Although commercial PI films offer good performance, competitors can readily purchase these PI films (or TPI composite films) to produce flexible copper-clad laminates, resulting in insufficient product competitiveness.

  • Material Innovation and Industry Development

The advantages of coated adhesive-free laminates—including formulation flexibility, customizable product performance, and lower costs—have prompted major manufacturers of flexible copper-clad laminates, such as Nippon Steel, Tai Hong, and Shin Yang, to develop their own products.

Current adhesive-free double-sided flexible copper-clad laminates incorporate both thermosetting polyimide (PI) and thermoplastic polyimide (TPI).

Thermosetting polyimide provides excellent mechanical properties, thermal performance, and dimensional stability, while thermoplastic polyimide acts as a binder, similar to an adhesive.

Currently, the mainstream structures for commercialized adhesive-free double-sided flexible copper-clad laminates are the following two:

Cu/TPI/PI/TPI/Cu and Cu/PI/TPI/PI/Cu. Although coated polyimide offers the above advantages, it places higher demands on technical personnel and process equipment.

Due to numerous influencing factors during the imidization process of coated polyimide, and the difficulty in performing operations such as orientation stretching—unlike film-forming equipment—coated polyimide is prone to a certain degree of degradation in dimensional stability, peel strength, and mechanical properties.

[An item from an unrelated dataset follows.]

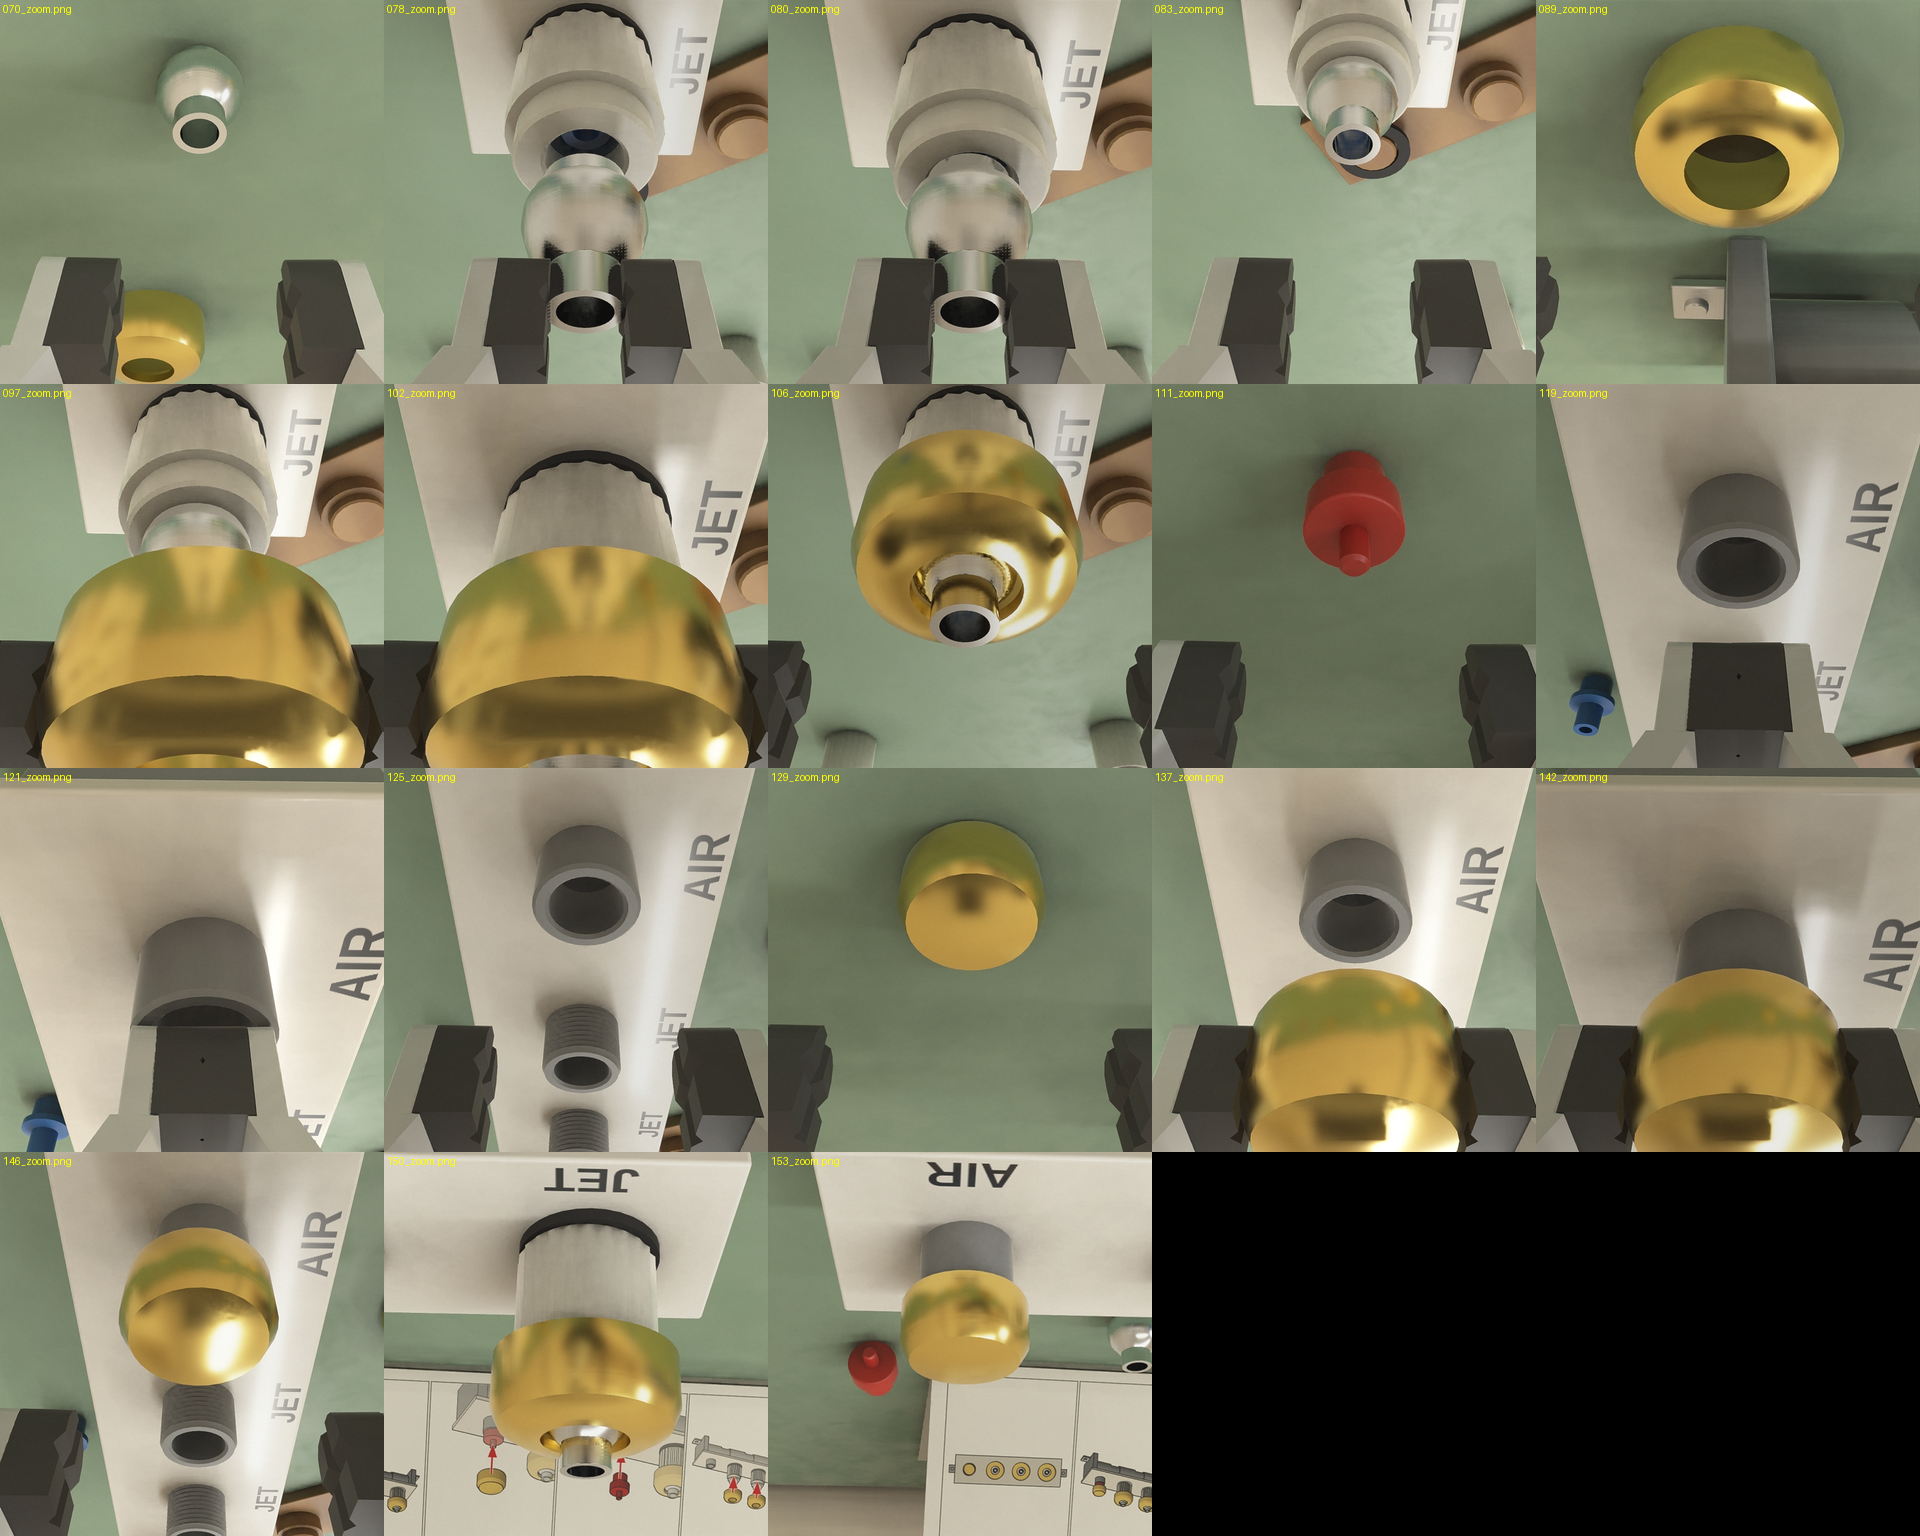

In this paper, we produced a relatively simple, high-performance adhesive-free double-sided flexible copper-clad laminate through a two-step coating process and evaluated its comprehensive performance.

Experimental Section

  • Materials

Aromatic tetracarboxylic dianhydride, aromatic diamine monomer, SEIKA Co., Ltd., Japan; N-methylpyrrolidone, N,N-dimethylacetamide, industrial grade; electrolytic copper foil, 12 μm.

  • Synthesis of Thermosetting and Thermoplastic Polyimide Precursors

Accurately calculate the required amounts of each component, precisely weigh the diamine monomer, and dissolve it in a mixed solvent of NMP and DMAc.

Under nitrogen protection, maintain the water bath temperature at 25°C, add the dianhydride while stirring, and stir for 6–8 hours to obtain a polyamic acid solution.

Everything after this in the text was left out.